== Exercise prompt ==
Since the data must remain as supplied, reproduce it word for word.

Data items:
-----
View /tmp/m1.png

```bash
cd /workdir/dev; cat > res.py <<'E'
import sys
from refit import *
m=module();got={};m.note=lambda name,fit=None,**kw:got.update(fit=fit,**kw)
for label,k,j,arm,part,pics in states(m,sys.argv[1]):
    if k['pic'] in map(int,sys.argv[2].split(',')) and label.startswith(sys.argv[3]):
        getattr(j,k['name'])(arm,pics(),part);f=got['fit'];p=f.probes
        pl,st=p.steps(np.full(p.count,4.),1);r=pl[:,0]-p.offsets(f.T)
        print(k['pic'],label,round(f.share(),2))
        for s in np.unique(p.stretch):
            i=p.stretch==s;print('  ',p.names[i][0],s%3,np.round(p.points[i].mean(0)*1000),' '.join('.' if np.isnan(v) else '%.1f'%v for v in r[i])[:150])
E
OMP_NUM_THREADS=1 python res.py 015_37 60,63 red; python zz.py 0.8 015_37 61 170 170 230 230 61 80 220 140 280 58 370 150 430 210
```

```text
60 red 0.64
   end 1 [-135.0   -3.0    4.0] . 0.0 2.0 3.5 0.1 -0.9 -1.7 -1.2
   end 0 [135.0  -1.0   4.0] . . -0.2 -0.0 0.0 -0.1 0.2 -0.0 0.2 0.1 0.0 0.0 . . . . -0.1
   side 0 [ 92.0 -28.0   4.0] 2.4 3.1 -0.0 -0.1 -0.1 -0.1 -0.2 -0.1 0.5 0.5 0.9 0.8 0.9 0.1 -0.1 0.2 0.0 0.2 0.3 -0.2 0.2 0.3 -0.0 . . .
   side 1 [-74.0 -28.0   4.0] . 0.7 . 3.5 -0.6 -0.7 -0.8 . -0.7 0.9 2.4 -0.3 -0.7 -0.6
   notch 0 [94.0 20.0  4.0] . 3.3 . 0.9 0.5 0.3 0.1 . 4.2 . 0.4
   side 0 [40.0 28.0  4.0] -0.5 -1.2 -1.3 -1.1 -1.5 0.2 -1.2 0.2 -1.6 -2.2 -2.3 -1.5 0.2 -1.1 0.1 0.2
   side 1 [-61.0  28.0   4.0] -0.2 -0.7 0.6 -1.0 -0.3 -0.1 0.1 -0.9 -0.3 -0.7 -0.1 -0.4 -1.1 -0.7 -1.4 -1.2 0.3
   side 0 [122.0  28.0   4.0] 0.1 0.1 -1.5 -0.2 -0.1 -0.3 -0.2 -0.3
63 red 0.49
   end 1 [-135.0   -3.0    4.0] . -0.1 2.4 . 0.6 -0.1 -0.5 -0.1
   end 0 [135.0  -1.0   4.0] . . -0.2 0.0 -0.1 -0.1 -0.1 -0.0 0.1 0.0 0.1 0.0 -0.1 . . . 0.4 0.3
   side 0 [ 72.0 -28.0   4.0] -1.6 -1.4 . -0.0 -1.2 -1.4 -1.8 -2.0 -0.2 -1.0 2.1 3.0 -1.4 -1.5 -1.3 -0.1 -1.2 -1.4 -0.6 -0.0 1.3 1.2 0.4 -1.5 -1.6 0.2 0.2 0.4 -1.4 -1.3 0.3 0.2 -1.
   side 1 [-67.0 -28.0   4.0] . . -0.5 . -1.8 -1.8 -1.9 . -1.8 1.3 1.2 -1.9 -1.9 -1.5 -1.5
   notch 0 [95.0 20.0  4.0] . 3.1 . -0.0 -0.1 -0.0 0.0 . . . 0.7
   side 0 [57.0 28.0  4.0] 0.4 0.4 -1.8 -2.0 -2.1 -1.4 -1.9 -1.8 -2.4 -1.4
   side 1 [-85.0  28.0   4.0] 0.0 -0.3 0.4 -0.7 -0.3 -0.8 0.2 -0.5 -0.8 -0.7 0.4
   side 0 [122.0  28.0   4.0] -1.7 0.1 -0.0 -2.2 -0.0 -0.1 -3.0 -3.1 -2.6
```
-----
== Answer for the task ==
View /tmp/m1.png

```bash
cd /workdir/dev; cat > res.py <<'E'
import sys
from refit import *
m=module();got={};m.note=lambda name,fit=None,**kw:got.update(fit=fit,**kw)
for label,k,j,arm,part,pics in states(m,sys.argv[1]):
    if k['pic'] in map(int,sys.argv[2].split(',')) and label.startswith(sys.argv[3]):
        getattr(j,k['name'])(arm,pics(),part);f=got['fit'];p=f.probes
        pl,st=p.steps(np.full(p.count,4.),1);r=pl[:,0]-p.offsets(f.T)
        print(k['pic'],label,round(f.share(),2))
        for s in np.unique(p.stretch):
            i=p.stretch==s;print('  ',p.names[i][0],s%3,np.round(p.points[i].mean(0)*1000),' '.join('.' if np.isnan(v) else '%.1f'%v for v in r[i])[:150])
E
OMP_NUM_THREADS=1 python res.py 015_37 60,63 red; python zz.py 0.8 015_37 61 170 170 230 230 61 80 220 140 280 58 370 150 430 210
```

```text
60 red 0.64
   end 1 [-135.0   -3.0    4.0] . 0.0 2.0 3.5 0.1 -0.9 -1.7 -1.2
   end 0 [135.0  -1.0   4.0] . . -0.2 -0.0 0.0 -0.1 0.2 -0.0 0.2 0.1 0.0 0.0 . . . . -0.1
   side 0 [ 92.0 -28.0   4.0] 2.4 3.1 -0.0 -0.1 -0.1 -0.1 -0.2 -0.1 0.5 0.5 0.9 0.8 0.9 0.1 -0.1 0.2 0.0 0.2 0.3 -0.2 0.2 0.3 -0.0 . . .
   side 1 [-74.0 -28.0   4.0] . 0.7 . 3.5 -0.6 -0.7 -0.8 . -0.7 0.9 2.4 -0.3 -0.7 -0.6
   notch 0 [94.0 20.0  4.0] . 3.3 . 0.9 0.5 0.3 0.1 . 4.2 . 0.4
   side 0 [40.0 28.0  4.0] -0.5 -1.2 -1.3 -1.1 -1.5 0.2 -1.2 0.2 -1.6 -2.2 -2.3 -1.5 0.2 -1.1 0.1 0.2
   side 1 [-61.0  28.0   4.0] -0.2 -0.7 0.6 -1.0 -0.3 -0.1 0.1 -0.9 -0.3 -0.7 -0.1 -0.4 -1.1 -0.7 -1.4 -1.2 0.3
   side 0 [122.0  28.0   4.0] 0.1 0.1 -1.5 -0.2 -0.1 -0.3 -0.2 -0.3
63 red 0.49
   end 1 [-135.0   -3.0    4.0] . -0.1 2.4 . 0.6 -0.1 -0.5 -0.1
   end 0 [135.0  -1.0   4.0] . . -0.2 0.0 -0.1 -0.1 -0.1 -0.0 0.1 0.0 0.1 0.0 -0.1 . . . 0.4 0.3
   side 0 [ 72.0 -28.0   4.0] -1.6 -1.4 . -0.0 -1.2 -1.4 -1.8 -2.0 -0.2 -1.0 2.1 3.0 -1.4 -1.5 -1.3 -0.1 -1.2 -1.4 -0.6 -0.0 1.3 1.2 0.4 -1.5 -1.6 0.2 0.2 0.4 -1.4 -1.3 0.3 0.2 -1.
   side 1 [-67.0 -28.0   4.0] . . -0.5 . -1.8 -1.8 -1.9 . -1.8 1.3 1.2 -1.9 -1.9 -1.5 -1.5
   notch 0 [95.0 20.0  4.0] . 3.1 . -0.0 -0.1 -0.0 0.0 . . . 0.7
   side 0 [57.0 28.0  4.0] 0.4 0.4 -1.8 -2.0 -2.1 -1.4 -1.9 -1.8 -2.4 -1.4
   side 1 [-85.0  28.0   4.0] 0.0 -0.3 0.4 -0.7 -0.3 -0.8 0.2 -0.5 -0.8 -0.7 0.4
   side 0 [122.0  28.0   4.0] -1.7 0.1 -0.0 -2.2 -0.0 -0.1 -3.0 -3.1 -2.6
```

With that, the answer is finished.